Appeals court asked to reverse authorization for police torture

The Institute for Justice, as part of its Project on Immunity and Accountability that seeks to hold law enforcement officers accountable for their misbehavior, is asking the full 5th U.S. Circuit Court of Appeals to reverse a decision from one of its panels allowing police torture on unresisting victims.

The Institute reported that it, with others, filed a friend-of-the-court brief on behalf of victims of police violence with the appeals court.

It’s because a smaller panel in the court “held that a Fort Worth, Texas, police officer did not use unreasonable force when he wrenched a handcuffed, non-resisting woman’s arms behind her back.”

The report explains she apparently wasn’t answering the questions he asked fast enough.

“In this country, government officials should not be able to use force and violence to coerce individuals into answering questions,” said IJ Attorney Alexa Gervasi, the author of the brief. “Such an action is a blatant constitutional violation.”

The case developed late in 2016 when Jacqueline Craig told police that a neighbor had choked her 7-year-old son for littering.

“Rather than take the allegations seriously, Fort Worth Texas Police Officer William Martin interrupted Jacqueline to ask why she didn’t teach her son not to litter; he then suggested the neighbor’s violence was justified because her 7-year-old ‘broke the law.’ When Jacqueline objected to the officer’s suggestion, Martin warned that if she kept yelling at him, he would arrest her…”

Then he did, putting her in the back of a police car, and forcing her 15-year-old daughter there too, kicking her “when she didn’t get into his police vehicle fast enough.”

Then he arrested Jacqueline’s 18-year-old daughter, Brea Hymond, who had been recording the encounter from a distance.

It was then that his actions went beyond the pale, the Institute reported.

“While Martin stood by his patrol vehicle, effortlessly holding Brea by his side with a single hand, Brea repeated that she saw Martin kick her little sister. In response, Martin started questioning Brea: ‘How old are you? What is your name?’ Brea did not immediately answer his questions. So, with Brea’s hands restrained behind her back, Martin jerked her arms up into the air, applying a pain control maneuver taught in police training, and repeated the question, enunciating in a slow, purposeful staccato: ‘What. Is. Your. Name?'”

Explained the Institute, “In other words, a police officer purposefully inflicted pain on a restrained, non-resisting person to force her to answer his questions. ”

A district court ruling found that Martin was liable because the victim’s constitutional rights in such situations had been “clearly established.”

But three judges on the 5th Circuit then reversed the decision, claiming that Martin did not, in fact, violate any constitutional rights.

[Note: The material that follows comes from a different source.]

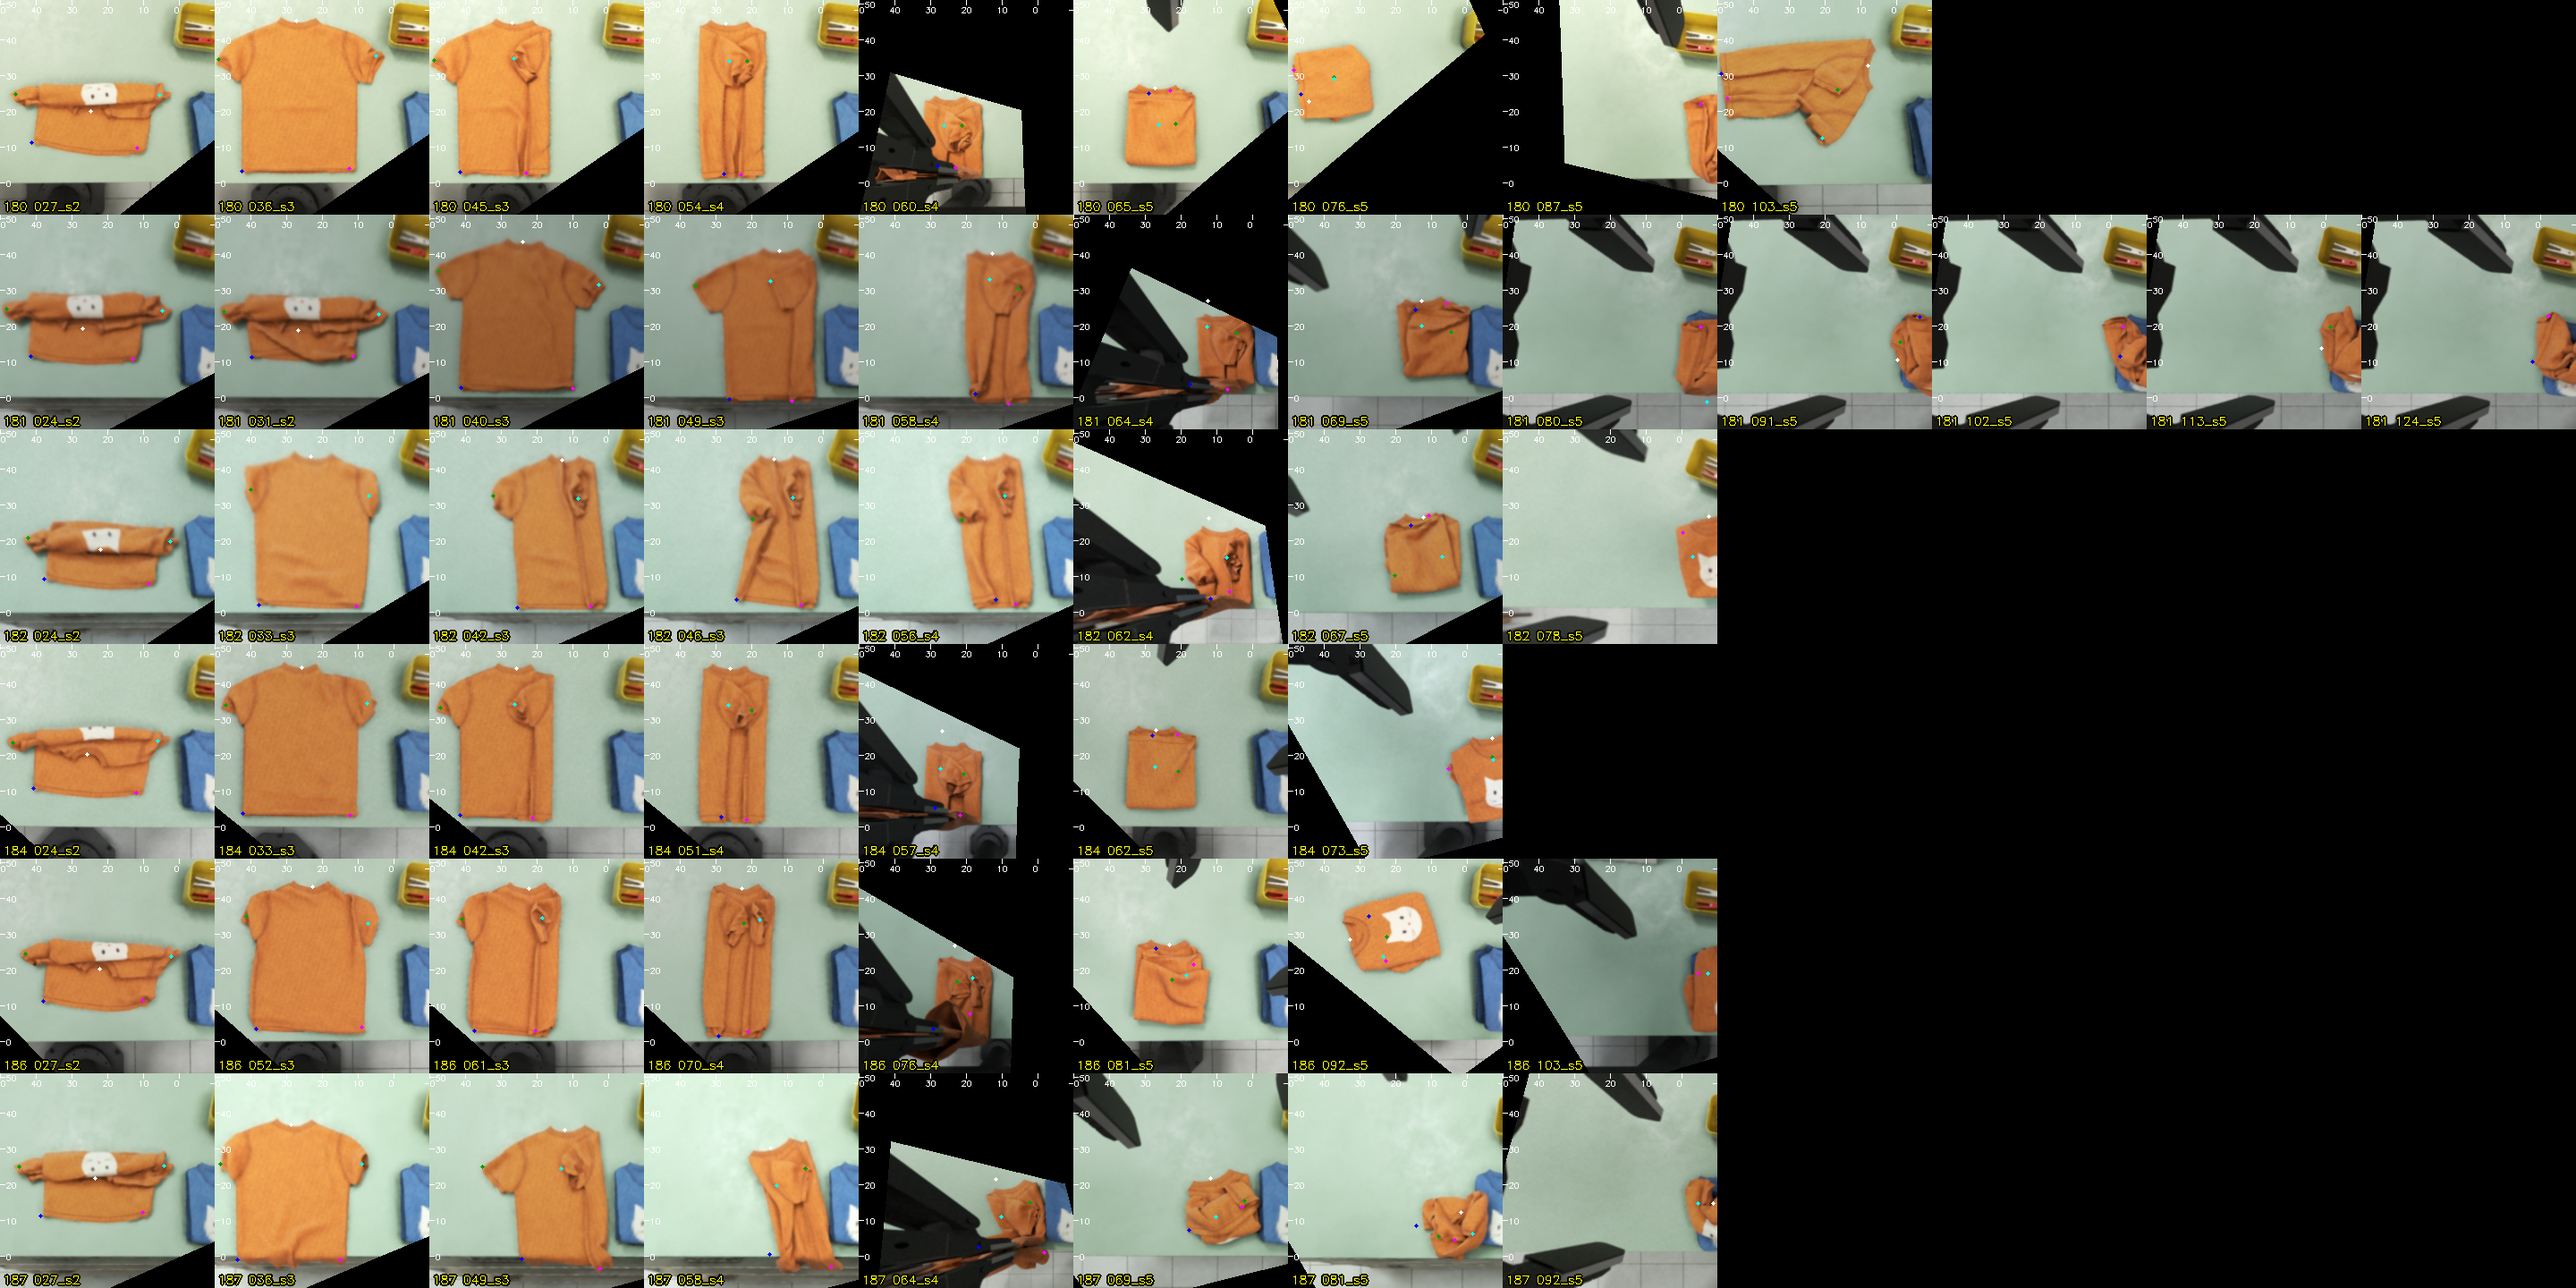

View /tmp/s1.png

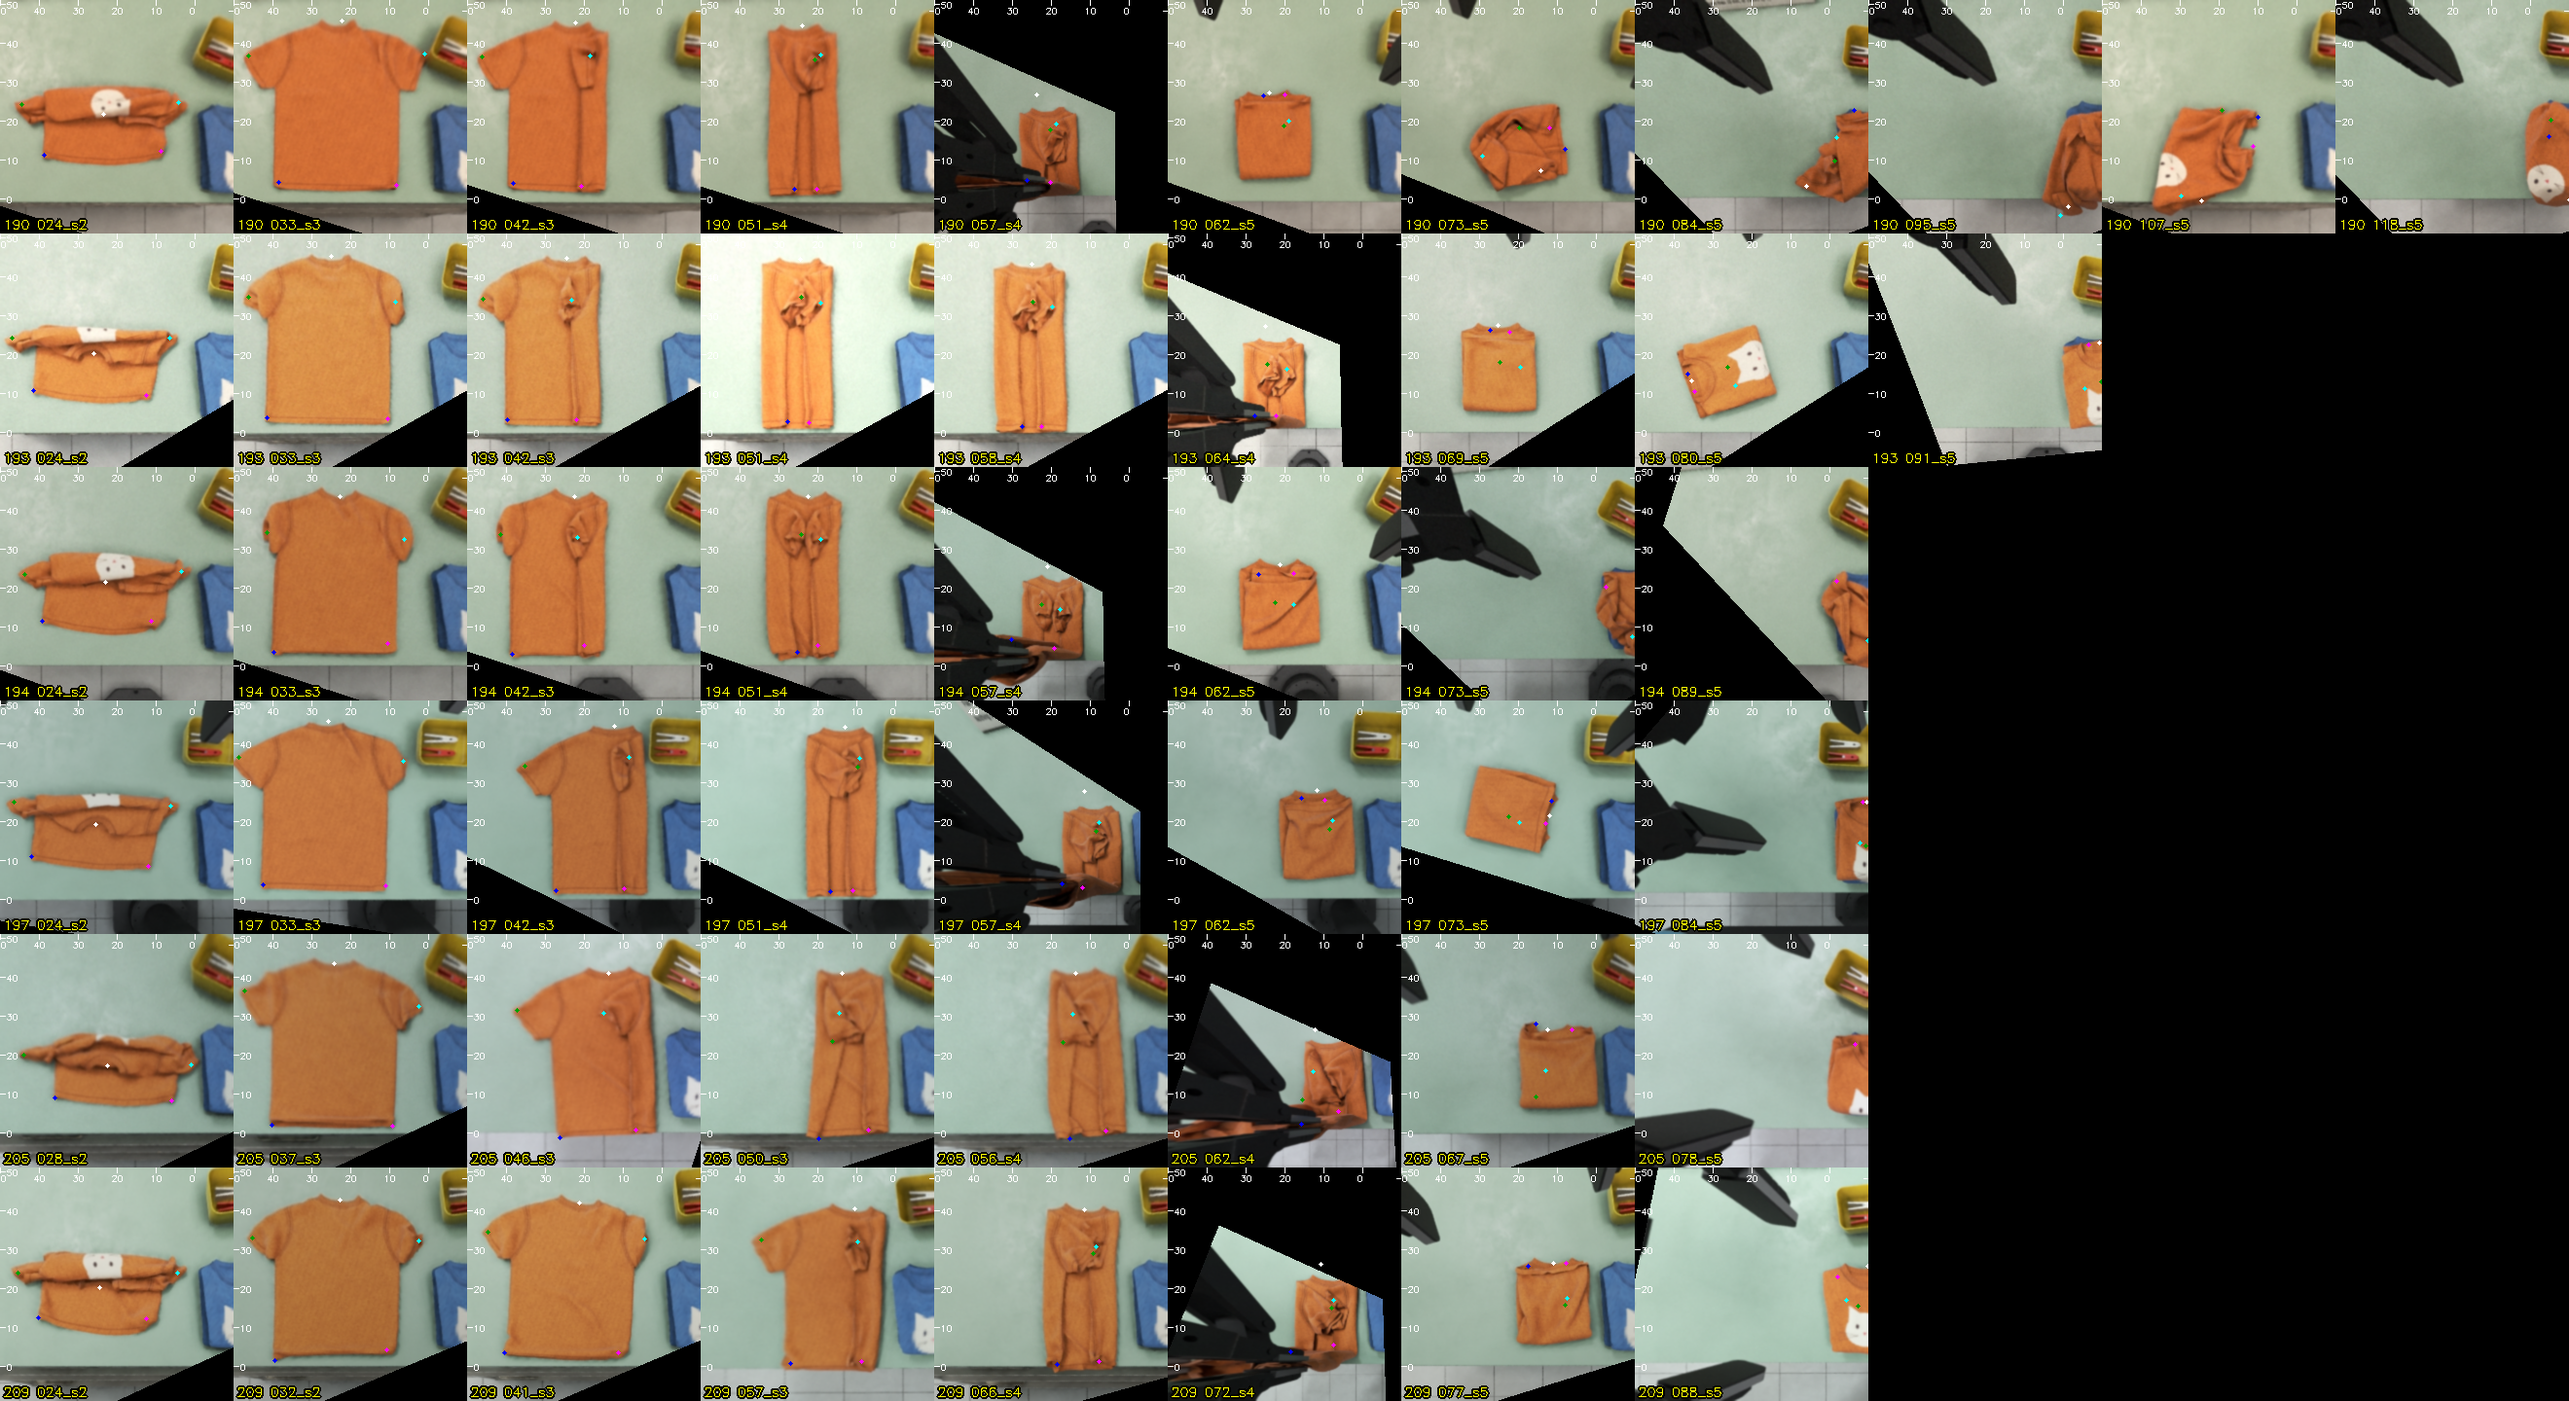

The panel justified the use of “a pain control maneuver.”

“The panel’s decision sets a dangerous precedent that an officer can inflict pain on a restrained, non-resisting person to compel her to answer his questions,” said IJ Attorney Patrick Jaicomo. “It is absolutely crucial that the en banc court steps in and corrects this dangerous legal error.”

“Even accepting the panel’s version of events, Martin’s behavior was obviously unconstitutional,” the brief explained. “Every reasonable officer would have known that inflicting pain to compel someone to answer questions offends the Constitution.”

The officer later claimed he used the pain-producing maneuver he learned in police training because the teen “posed a potential risk of escaping.” But the brief notes a video shows that the officer was “easily” holding the 18-year-old with “a single hand” and produced the pain-producing move because she didn’t answer him quickly.

The brief warned the full court, “If this decision stands, the law in this circuit is that an officer can purposefully inflict pain on a restrained, non-resisting person to compel her to speak…”

Critically, the brief charges, “the panel did not find that Hymond was physically or actively resisting Martin. It merely found that she did not answer his questions…”

“This,” the filing said, “contradicts clearly established law.”

Other cases in the Institute’s program include one where a Homeland Security agent was on video threatening to shoot someone in the head – and pulling the trigger of a loaded weapon, which jammed.

And in Minnesota, a teen named Hamdi Mohamud was “framed” by a police officer and arrested for crimes she did not commit.